The ‘fleshness’ of the zombie finds further meaning here with the distinction made by Hortense Spillers between body, a liberated subject position and flesh, the ‘zero degrees of social conceptualisation’ necessary for the formulation of the free-willed body. Freedom and its conceptual apparatus were built upon the subjection of the material black flesh. This dynamic complicates the gendering of Black women, making them stand outside ‘the norms of womanhood’, while effectively turning their bodies into living laboratories for modern progress.

In an elliptical loop between each repetition of the film, the girls seem to be reduced to eternally inhabiting the clinic’s waitroom. Anarcha, born around 1828, is making TikToks to kill time. Lucy is more accepting of her fate, while Betsey loses patience and initiates the murder of their captor. A toothless revenge, the making of which felt nonetheless for the artist more efficient than a pain reliever.

The revenge and cannibalisation of their oppressor by Arnacha, Betsey and Lucy is a way to ‘claim the monstrosity’ imposed onto their bodies assigned as ungendered flesh, impervious to pain. To eventually reimagine a radically different empowerment; formulate a Black female futurity that hasn’t yet happened but must be.

Outside the screen and a little further in the exhibition space, another raw material is substituting the water from three waiting room water dispensers, a generic object in medical institutions, and a signifier for time spent waiting - for a diagnosis, for a cure to once and for all get rid of the ‘inherited burden that black women in the nineteenth century carried with them about their gynaecological illnesses and the pain they felt: silence and dissemblance’.
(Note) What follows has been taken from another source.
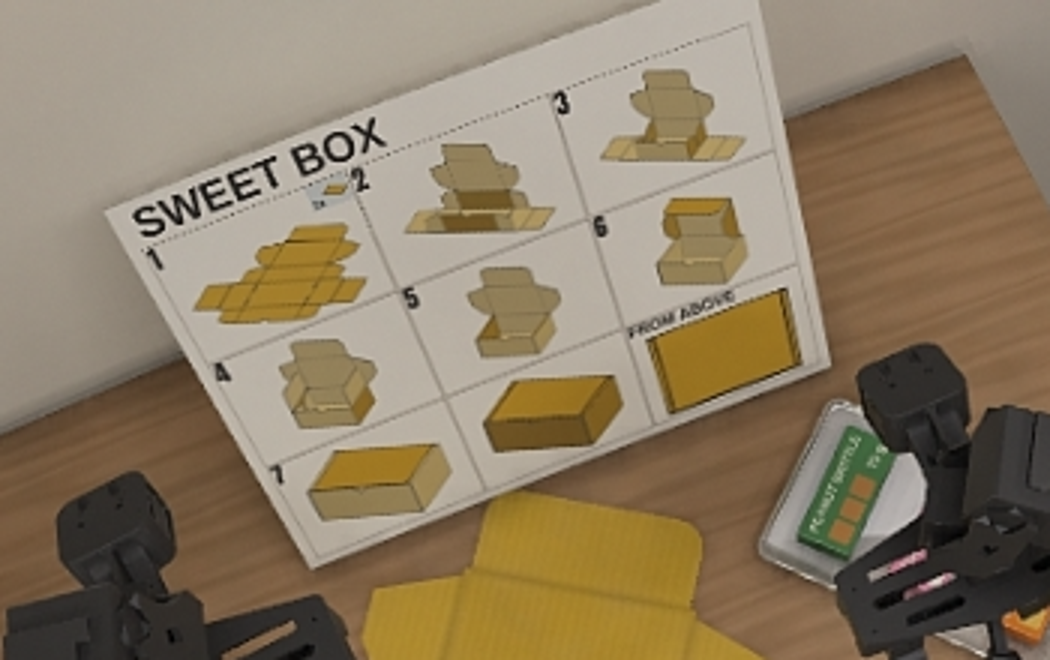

A total of 230 cups are available in the space to consume medicinal plants preserved in white rum, as a promesse. By quenching the thirst of 230 ancestors suffocated on board of the slave ship Middelburgs Welvaren, which left Walcheren in 1750, the present work commits to engaging in the long-overdue space that exists between binaries and dualisms—life and death.

The seaweeds featured in this sculpture and film were harvested in a monoculture in Zeeland, just a few kilometres from the Vleeshal, near the departure point of ships that once set sail to abduct their labour force for the New World before completing their journey back to Europe.